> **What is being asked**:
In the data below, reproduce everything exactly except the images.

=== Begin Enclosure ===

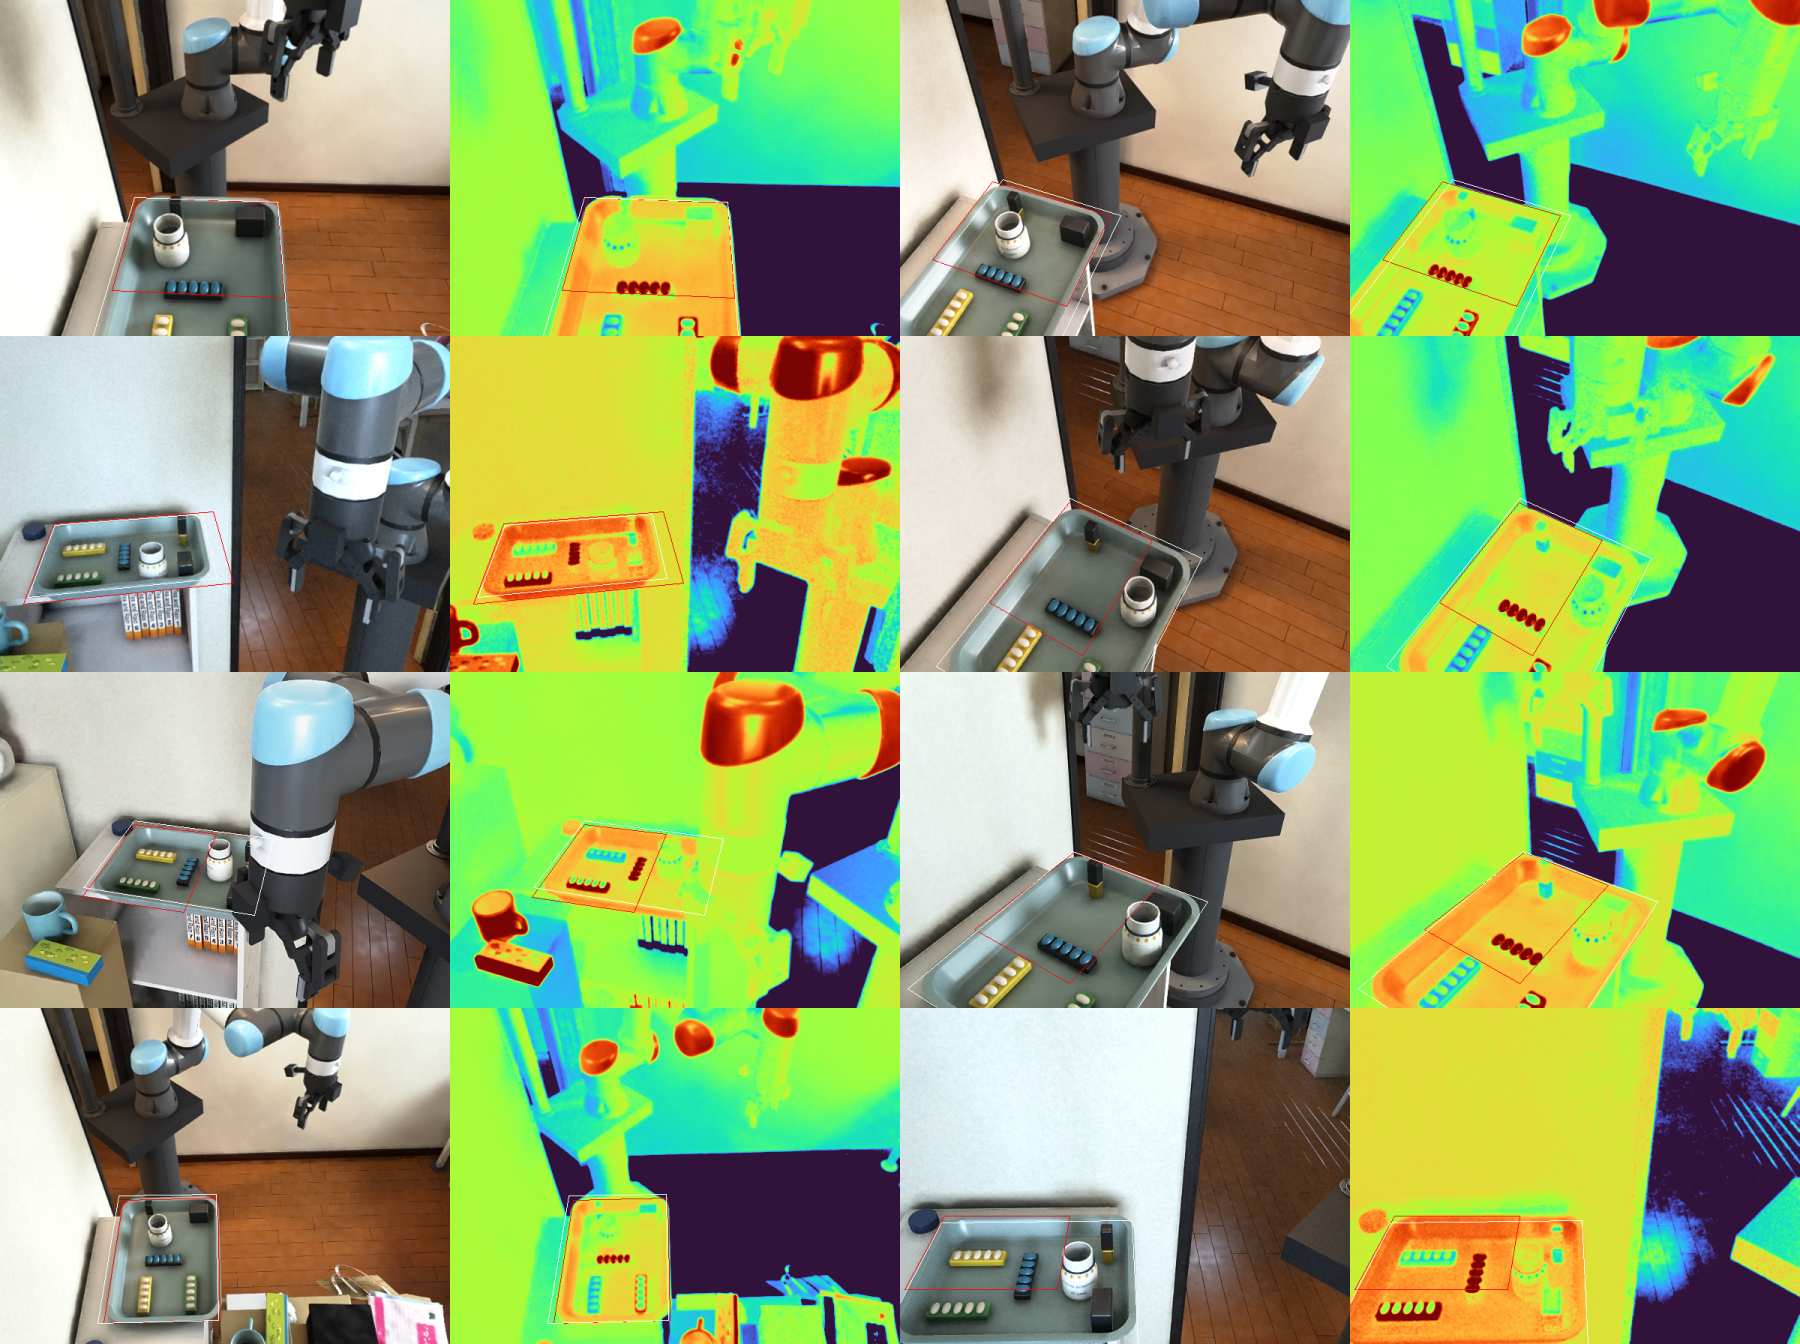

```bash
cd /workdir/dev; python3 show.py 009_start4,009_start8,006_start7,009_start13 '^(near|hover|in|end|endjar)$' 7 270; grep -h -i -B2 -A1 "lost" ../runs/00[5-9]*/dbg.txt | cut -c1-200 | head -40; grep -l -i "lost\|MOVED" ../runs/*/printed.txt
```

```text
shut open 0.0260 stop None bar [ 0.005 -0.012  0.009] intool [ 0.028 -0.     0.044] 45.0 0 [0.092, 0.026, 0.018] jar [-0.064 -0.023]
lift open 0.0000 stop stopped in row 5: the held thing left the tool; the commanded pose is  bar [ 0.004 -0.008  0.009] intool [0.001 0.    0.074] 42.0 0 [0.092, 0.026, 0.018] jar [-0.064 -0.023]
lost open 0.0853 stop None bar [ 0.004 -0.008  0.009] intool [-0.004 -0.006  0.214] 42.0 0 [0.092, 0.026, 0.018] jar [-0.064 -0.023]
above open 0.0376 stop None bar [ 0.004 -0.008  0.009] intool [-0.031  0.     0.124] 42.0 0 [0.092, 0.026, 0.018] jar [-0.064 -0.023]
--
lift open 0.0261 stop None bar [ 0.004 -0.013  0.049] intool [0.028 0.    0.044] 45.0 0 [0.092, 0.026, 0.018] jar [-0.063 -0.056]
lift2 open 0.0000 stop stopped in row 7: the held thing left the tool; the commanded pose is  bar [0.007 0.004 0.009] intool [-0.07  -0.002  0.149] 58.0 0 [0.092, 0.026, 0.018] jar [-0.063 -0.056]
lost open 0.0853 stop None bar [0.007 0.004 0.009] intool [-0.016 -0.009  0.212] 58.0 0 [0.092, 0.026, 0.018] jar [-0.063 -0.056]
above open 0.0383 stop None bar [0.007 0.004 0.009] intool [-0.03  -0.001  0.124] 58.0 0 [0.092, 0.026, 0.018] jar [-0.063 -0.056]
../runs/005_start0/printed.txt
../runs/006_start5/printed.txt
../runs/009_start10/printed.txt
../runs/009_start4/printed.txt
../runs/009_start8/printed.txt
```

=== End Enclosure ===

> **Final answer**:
```bash
cd /workdir/dev; python3 show.py 009_start4,009_start8,006_start7,009_start13 '^(near|hover|in|end|endjar)$' 7 270; grep -h -i -B2 -A1 "lost" ../runs/00[5-9]*/dbg.txt | cut -c1-200 | head -40; grep -l -i "lost\|MOVED" ../runs/*/printed.txt
```

```text
shut open 0.0260 stop None bar [ 0.005 -0.012  0.009] intool [ 0.028 -0.     0.044] 45.0 0 [0.092, 0.026, 0.018] jar [-0.064 -0.023]
lift open 0.0000 stop stopped in row 5: the held thing left the tool; the commanded pose is  bar [ 0.004 -0.008  0.009] intool [0.001 0.    0.074] 42.0 0 [0.092, 0.026, 0.018] jar [-0.064 -0.023]
lost open 0.0853 stop None bar [ 0.004 -0.008  0.009] intool [-0.004 -0.006  0.214] 42.0 0 [0.092, 0.026, 0.018] jar [-0.064 -0.023]
above open 0.0376 stop None bar [ 0.004 -0.008  0.009] intool [-0.031  0.     0.124] 42.0 0 [0.092, 0.026, 0.018] jar [-0.064 -0.023]
--
lift open 0.0261 stop None bar [ 0.004 -0.013  0.049] intool [0.028 0.    0.044] 45.0 0 [0.092, 0.026, 0.018] jar [-0.063 -0.056]
lift2 open 0.0000 stop stopped in row 7: the held thing left the tool; the commanded pose is  bar [0.007 0.004 0.009] intool [-0.07  -0.002  0.149] 58.0 0 [0.092, 0.026, 0.018] jar [-0.063 -0.056]
lost open 0.0853 stop None bar [0.007 0.004 0.009] intool [-0.016 -0.009  0.212] 58.0 0 [0.092, 0.026, 0.018] jar [-0.063 -0.056]
above open 0.0383 stop None bar [0.007 0.004 0.009] intool [-0.03  -0.001  0.124] 58.0 0 [0.092, 0.026, 0.018] jar [-0.063 -0.056]
../runs/005_start0/printed.txt
../runs/006_start5/printed.txt
../runs/009_start10/printed.txt
../runs/009_start4/printed.txt
../runs/009_start8/printed.txt
```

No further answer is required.